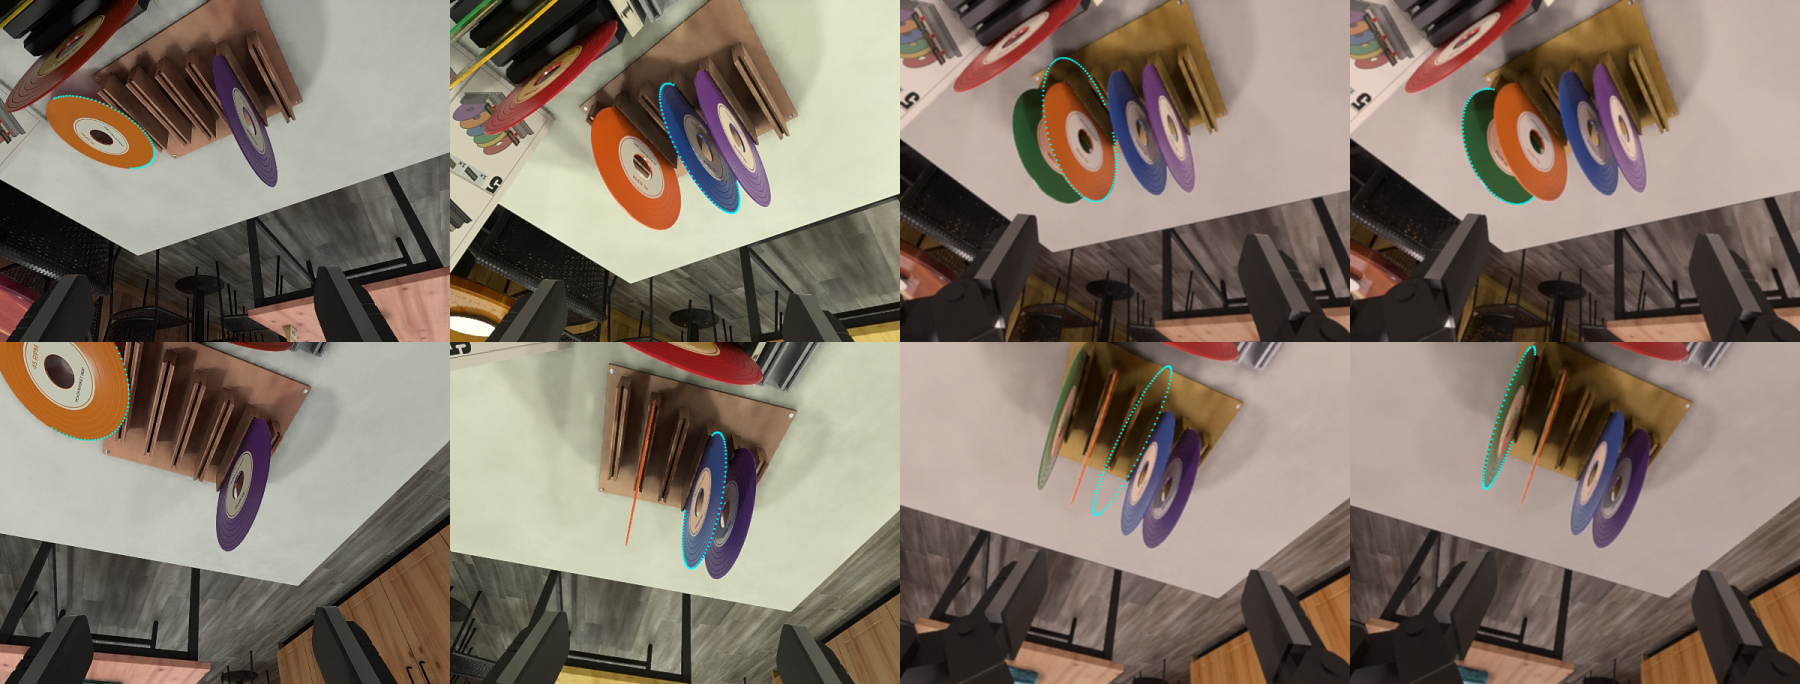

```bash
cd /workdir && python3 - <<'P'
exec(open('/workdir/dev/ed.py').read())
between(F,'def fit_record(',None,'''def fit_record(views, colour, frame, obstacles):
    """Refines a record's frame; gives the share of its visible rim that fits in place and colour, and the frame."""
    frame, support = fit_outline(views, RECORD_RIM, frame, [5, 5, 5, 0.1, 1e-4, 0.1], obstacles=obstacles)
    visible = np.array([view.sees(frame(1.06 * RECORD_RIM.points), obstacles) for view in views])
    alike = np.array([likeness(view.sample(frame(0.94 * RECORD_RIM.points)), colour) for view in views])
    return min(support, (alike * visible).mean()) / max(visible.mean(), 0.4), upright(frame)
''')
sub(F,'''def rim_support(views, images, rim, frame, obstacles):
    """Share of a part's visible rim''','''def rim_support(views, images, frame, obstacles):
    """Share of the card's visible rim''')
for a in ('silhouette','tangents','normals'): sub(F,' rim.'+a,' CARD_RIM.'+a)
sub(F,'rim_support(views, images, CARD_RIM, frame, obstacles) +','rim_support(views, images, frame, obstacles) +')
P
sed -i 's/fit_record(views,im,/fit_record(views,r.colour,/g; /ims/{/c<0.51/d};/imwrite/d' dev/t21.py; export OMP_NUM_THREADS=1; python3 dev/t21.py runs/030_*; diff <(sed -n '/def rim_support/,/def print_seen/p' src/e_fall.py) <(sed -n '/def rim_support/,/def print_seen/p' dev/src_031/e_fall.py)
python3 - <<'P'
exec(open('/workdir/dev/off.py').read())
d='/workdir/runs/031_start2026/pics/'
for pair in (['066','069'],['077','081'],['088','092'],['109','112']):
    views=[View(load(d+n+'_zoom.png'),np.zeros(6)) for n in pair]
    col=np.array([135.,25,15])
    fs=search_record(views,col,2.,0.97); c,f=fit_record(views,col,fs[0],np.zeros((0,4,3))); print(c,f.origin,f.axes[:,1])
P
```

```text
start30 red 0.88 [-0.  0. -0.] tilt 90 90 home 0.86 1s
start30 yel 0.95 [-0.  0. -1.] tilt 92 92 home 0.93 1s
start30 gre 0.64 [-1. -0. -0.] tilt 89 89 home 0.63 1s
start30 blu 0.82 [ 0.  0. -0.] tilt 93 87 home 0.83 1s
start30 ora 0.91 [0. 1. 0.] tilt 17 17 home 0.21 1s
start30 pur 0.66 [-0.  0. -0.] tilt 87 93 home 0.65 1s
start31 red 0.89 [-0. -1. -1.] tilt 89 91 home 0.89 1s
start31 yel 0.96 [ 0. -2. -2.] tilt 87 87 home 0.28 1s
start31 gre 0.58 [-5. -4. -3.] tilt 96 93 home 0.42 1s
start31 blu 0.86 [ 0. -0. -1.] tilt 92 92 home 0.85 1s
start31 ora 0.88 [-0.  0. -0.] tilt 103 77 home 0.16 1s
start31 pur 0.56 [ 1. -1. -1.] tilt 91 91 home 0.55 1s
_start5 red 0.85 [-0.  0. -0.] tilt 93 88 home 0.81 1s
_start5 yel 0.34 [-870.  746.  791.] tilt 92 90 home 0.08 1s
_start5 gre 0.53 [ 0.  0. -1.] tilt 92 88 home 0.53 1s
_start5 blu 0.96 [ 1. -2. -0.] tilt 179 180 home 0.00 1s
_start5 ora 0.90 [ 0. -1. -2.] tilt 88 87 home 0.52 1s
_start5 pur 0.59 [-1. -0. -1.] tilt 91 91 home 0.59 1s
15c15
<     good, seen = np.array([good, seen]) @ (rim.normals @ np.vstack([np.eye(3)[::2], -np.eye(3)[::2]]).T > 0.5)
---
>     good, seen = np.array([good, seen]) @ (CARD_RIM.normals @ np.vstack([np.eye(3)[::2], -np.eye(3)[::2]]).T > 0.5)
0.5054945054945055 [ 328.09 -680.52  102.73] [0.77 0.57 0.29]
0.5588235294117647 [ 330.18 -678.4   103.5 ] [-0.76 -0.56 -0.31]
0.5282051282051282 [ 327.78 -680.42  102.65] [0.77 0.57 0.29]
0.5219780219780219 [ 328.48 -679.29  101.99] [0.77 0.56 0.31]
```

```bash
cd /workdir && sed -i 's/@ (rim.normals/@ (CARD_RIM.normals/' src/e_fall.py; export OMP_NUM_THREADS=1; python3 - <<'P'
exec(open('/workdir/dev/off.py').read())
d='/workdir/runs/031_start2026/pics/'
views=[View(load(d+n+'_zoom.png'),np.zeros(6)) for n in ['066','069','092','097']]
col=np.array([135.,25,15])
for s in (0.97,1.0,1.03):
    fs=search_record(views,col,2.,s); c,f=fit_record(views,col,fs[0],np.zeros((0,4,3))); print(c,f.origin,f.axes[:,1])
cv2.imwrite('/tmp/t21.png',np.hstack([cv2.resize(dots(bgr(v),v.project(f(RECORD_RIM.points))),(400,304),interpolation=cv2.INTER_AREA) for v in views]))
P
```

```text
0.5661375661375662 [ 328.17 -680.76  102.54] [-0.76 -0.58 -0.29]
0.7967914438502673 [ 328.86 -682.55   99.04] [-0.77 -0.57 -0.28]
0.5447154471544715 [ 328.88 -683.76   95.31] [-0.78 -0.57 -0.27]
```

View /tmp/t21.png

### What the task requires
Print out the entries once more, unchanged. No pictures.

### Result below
```bash
cd /workdir && python3 - <<'P'
exec(open('/workdir/dev/ed.py').read())
between(F,'def fit_record(',None,'''def fit_record(views, colour, frame, obstacles):
    """Refines a record's frame; gives the share of its visible rim that fits in place and colour, and the frame."""
    frame, support = fit_outline(views, RECORD_RIM, frame, [5, 5, 5, 0.1, 1e-4, 0.1], obstacles=obstacles)
    visible = np.array([view.sees(frame(1.06 * RECORD_RIM.points), obstacles) for view in views])
    alike = np.array([likeness(view.sample(frame(0.94 * RECORD_RIM.points)), colour) for view in views])
    return min(support, (alike * visible).mean()) / max(visible.mean(), 0.4), upright(frame)
''')
sub(F,'''def rim_support(views, images, rim, frame, obstacles):
    """Share of a part's visible rim''','''def rim_support(views, images, frame, obstacles):
    """Share of the card's visible rim''')
for a in ('silhouette','tangents','normals'): sub(F,' rim.'+a,' CARD_RIM.'+a)
sub(F,'rim_support(views, images, CARD_RIM, frame, obstacles) +','rim_support(views, images, frame, obstacles) +')
P
sed -i 's/fit_record(views,im,/fit_record(views,r.colour,/g; /ims/{/c<0.51/d};/imwrite/d' dev/t21.py; export OMP_NUM_THREADS=1; python3 dev/t21.py runs/030_*; diff <(sed -n '/def rim_support/,/def print_seen/p' src/e_fall.py) <(sed -n '/def rim_support/,/def print_seen/p' dev/src_031/e_fall.py)
python3 - <<'P'
exec(open('/workdir/dev/off.py').read())
d='/workdir/runs/031_start2026/pics/'
for pair in (['066','069'],['077','081'],['088','092'],['109','112']):
    views=[View(load(d+n+'_zoom.png'),np.zeros(6)) for n in pair]
    col=np.array([135.,25,15])
    fs=search_record(views,col,2.,0.97); c,f=fit_record(views,col,fs[0],np.zeros((0,4,3))); print(c,f.origin,f.axes[:,1])
P
```

```text
start30 red 0.88 [-0.  0. -0.] tilt 90 90 home 0.86 1s
start30 yel 0.95 [-0.  0. -1.] tilt 92 92 home 0.93 1s
start30 gre 0.64 [-1. -0. -0.] tilt 89 89 home 0.63 1s
start30 blu 0.82 [ 0.  0. -0.] tilt 93 87 home 0.83 1s
start30 ora 0.91 [0. 1. 0.] tilt 17 17 home 0.21 1s
start30 pur 0.66 [-0.  0. -0.] tilt 87 93 home 0.65 1s
start31 red 0.89 [-0. -1. -1.] tilt 89 91 home 0.89 1s
start31 yel 0.96 [ 0. -2. -2.] tilt 87 87 home 0.28 1s
start31 gre 0.58 [-5. -4. -3.] tilt 96 93 home 0.42 1s
start31 blu 0.86 [ 0. -0. -1.] tilt 92 92 home 0.85 1s
start31 ora 0.88 [-0.  0. -0.] tilt 103 77 home 0.16 1s
start31 pur 0.56 [ 1. -1. -1.] tilt 91 91 home 0.55 1s
_start5 red 0.85 [-0.  0. -0.] tilt 93 88 home 0.81 1s
_start5 yel 0.34 [-870.  746.  791.] tilt 92 90 home 0.08 1s
_start5 gre 0.53 [ 0.  0. -1.] tilt 92 88 home 0.53 1s
_start5 blu 0.96 [ 1. -2. -0.] tilt 179 180 home 0.00 1s
_start5 ora 0.90 [ 0. -1. -2.] tilt 88 87 home 0.52 1s
_start5 pur 0.59 [-1. -0. -1.] tilt 91 91 home 0.59 1s
15c15
<     good, seen = np.array([good, seen]) @ (rim.normals @ np.vstack([np.eye(3)[::2], -np.eye(3)[::2]]).T > 0.5)
---
>     good, seen = np.array([good, seen]) @ (CARD_RIM.normals @ np.vstack([np.eye(3)[::2], -np.eye(3)[::2]]).T > 0.5)
0.5054945054945055 [ 328.09 -680.52  102.73] [0.77 0.57 0.29]
0.5588235294117647 [ 330.18 -678.4   103.5 ] [-0.76 -0.56 -0.31]
0.5282051282051282 [ 327.78 -680.42  102.65] [0.77 0.57 0.29]
0.5219780219780219 [ 328.48 -679.29  101.99] [0.77 0.56 0.31]
```

```bash
cd /workdir && sed -i 's/@ (rim.normals/@ (CARD_RIM.normals/' src/e_fall.py; export OMP_NUM_THREADS=1; python3 - <<'P'
exec(open('/workdir/dev/off.py').read())
d='/workdir/runs/031_start2026/pics/'
views=[View(load(d+n+'_zoom.png'),np.zeros(6)) for n in ['066','069','092','097']]
col=np.array([135.,25,15])
for s in (0.97,1.0,1.03):
    fs=search_record(views,col,2.,s); c,f=fit_record(views,col,fs[0],np.zeros((0,4,3))); print(c,f.origin,f.axes[:,1])
cv2.imwrite('/tmp/t21.png',np.hstack([cv2.resize(dots(bgr(v),v.project(f(RECORD_RIM.points))),(400,304),interpolation=cv2.INTER_AREA) for v in views]))
P
```

```text
0.5661375661375662 [ 328.17 -680.76  102.54] [-0.76 -0.58 -0.29]
0.7967914438502673 [ 328.86 -682.55   99.04] [-0.77 -0.57 -0.28]
0.5447154471544715 [ 328.88 -683.76   95.31] [-0.78 -0.57 -0.27]
```

View /tmp/t21.png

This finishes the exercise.